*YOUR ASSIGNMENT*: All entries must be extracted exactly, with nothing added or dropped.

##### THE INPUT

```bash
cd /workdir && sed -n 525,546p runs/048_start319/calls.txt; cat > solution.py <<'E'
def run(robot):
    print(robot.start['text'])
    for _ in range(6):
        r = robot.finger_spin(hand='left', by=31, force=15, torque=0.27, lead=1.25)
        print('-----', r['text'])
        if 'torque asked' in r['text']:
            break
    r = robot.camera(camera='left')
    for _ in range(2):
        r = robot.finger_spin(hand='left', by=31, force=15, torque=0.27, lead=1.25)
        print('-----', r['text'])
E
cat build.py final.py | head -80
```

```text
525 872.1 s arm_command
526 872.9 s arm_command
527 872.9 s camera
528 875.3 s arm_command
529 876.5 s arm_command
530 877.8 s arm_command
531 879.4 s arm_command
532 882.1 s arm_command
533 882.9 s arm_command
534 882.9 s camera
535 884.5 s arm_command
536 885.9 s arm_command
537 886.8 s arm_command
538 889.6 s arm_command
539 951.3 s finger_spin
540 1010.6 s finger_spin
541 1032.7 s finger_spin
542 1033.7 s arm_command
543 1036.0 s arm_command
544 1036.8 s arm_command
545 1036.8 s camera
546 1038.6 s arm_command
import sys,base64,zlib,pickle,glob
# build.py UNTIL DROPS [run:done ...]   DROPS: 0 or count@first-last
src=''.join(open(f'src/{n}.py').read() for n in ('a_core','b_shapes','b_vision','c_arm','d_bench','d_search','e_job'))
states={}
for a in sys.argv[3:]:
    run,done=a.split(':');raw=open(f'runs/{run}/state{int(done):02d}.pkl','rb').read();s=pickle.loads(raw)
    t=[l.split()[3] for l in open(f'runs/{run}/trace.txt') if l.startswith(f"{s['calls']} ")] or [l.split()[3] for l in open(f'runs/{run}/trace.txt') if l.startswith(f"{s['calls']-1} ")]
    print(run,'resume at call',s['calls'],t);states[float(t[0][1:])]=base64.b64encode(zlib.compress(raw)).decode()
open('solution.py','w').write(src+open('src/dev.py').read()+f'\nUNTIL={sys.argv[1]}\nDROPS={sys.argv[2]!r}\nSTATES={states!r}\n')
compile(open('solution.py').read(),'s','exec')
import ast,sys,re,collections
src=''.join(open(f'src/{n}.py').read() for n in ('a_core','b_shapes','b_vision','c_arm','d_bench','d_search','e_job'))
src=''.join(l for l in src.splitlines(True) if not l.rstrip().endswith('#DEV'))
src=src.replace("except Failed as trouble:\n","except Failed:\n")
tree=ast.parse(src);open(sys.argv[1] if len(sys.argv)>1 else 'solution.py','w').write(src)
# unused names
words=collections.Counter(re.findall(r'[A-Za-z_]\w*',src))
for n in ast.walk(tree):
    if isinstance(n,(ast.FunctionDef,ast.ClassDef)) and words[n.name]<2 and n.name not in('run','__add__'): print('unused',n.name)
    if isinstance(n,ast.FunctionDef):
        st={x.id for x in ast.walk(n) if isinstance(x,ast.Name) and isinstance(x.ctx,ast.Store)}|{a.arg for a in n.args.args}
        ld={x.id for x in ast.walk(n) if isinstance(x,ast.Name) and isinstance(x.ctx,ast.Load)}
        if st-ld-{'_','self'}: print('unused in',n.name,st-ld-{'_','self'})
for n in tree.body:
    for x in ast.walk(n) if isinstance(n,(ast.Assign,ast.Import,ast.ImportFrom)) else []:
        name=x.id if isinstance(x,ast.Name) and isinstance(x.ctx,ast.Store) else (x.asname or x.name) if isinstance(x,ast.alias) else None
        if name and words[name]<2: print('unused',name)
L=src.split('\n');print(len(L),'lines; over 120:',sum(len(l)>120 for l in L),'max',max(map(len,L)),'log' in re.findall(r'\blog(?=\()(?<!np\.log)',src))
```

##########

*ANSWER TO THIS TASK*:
```bash
cd /workdir && sed -n 525,546p runs/048_start319/calls.txt; cat > solution.py <<'E'
def run(robot):
    print(robot.start['text'])
    for _ in range(6):
        r = robot.finger_spin(hand='left', by=31, force=15, torque=0.27, lead=1.25)
        print('-----', r['text'])
        if 'torque asked' in r['text']:
            break
    r = robot.camera(camera='left')
    for _ in range(2):
        r = robot.finger_spin(hand='left', by=31, force=15, torque=0.27, lead=1.25)
        print('-----', r['text'])
E
cat build.py final.py | head -80
```

```text
525 872.1 s arm_command
526 872.9 s arm_command
527 872.9 s camera
528 875.3 s arm_command
529 876.5 s arm_command
530 877.8 s arm_command
531 879.4 s arm_command
532 882.1 s arm_command
533 882.9 s arm_command
534 882.9 s camera
535 884.5 s arm_command
536 885.9 s arm_command
537 886.8 s arm_command
538 889.6 s arm_command
539 951.3 s finger_spin
540 1010.6 s finger_spin
541 1032.7 s finger_spin
542 1033.7 s arm_command
543 1036.0 s arm_command
544 1036.8 s arm_command
545 1036.8 s camera
546 1038.6 s arm_command
import sys,base64,zlib,pickle,glob
# build.py UNTIL DROPS [run:done ...]   DROPS: 0 or count@first-last
src=''.join(open(f'src/{n}.py').read() for n in ('a_core','b_shapes','b_vision','c_arm','d_bench','d_search','e_job'))
states={}
for a in sys.argv[3:]:
    run,done=a.split(':');raw=open(f'runs/{run}/state{int(done):02d}.pkl','rb').read();s=pickle.loads(raw)
    t=[l.split()[3] for l in open(f'runs/{run}/trace.txt') if l.startswith(f"{s['calls']} ")] or [l.split()[3] for l in open(f'runs/{run}/trace.txt') if l.startswith(f"{s['calls']-1} ")]
    print(run,'resume at call',s['calls'],t);states[float(t[0][1:])]=base64.b64encode(zlib.compress(raw)).decode()
open('solution.py','w').write(src+open('src/dev.py').read()+f'\nUNTIL={sys.argv[1]}\nDROPS={sys.argv[2]!r}\nSTATES={states!r}\n')
compile(open('solution.py').read(),'s','exec')
import ast,sys,re,collections
src=''.join(open(f'src/{n}.py').read() for n in ('a_core','b_shapes','b_vision','c_arm','d_bench','d_search','e_job'))
src=''.join(l for l in src.splitlines(True) if not l.rstrip().endswith('#DEV'))
src=src.replace("except Failed as trouble:\n","except Failed:\n")
tree=ast.parse(src);open(sys.argv[1] if len(sys.argv)>1 else 'solution.py','w').write(src)
# unused names
words=collections.Counter(re.findall(r'[A-Za-z_]\w*',src))
for n in ast.walk(tree):
    if isinstance(n,(ast.FunctionDef,ast.ClassDef)) and words[n.name]<2 and n.name not in('run','__add__'): print('unused',n.name)
    if isinstance(n,ast.FunctionDef):
        st={x.id for x in ast.walk(n) if isinstance(x,ast.Name) and isinstance(x.ctx,ast.Store)}|{a.arg for a in n.args.args}
        ld={x.id for x in ast.walk(n) if isinstance(x,ast.Name) and isinstance(x.ctx,ast.Load)}
        if st-ld-{'_','self'}: print('unused in',n.name,st-ld-{'_','self'})
for n in tree.body:
    for x in ast.walk(n) if isinstance(n,(ast.Assign,ast.Import,ast.ImportFrom)) else []:
        name=x.id if isinstance(x,ast.Name) and isinstance(x.ctx,ast.Store) else (x.asname or x.name) if isinstance(x,ast.alias) else None
        if name and words[name]<2: print('unused',name)
L=src.split('\n');print(len(L),'lines; over 120:',sum(len(l)>120 for l in L),'max',max(map(len,L)),'log' in re.findall(r'\blog(?=\()(?<!np\.log)',src))
```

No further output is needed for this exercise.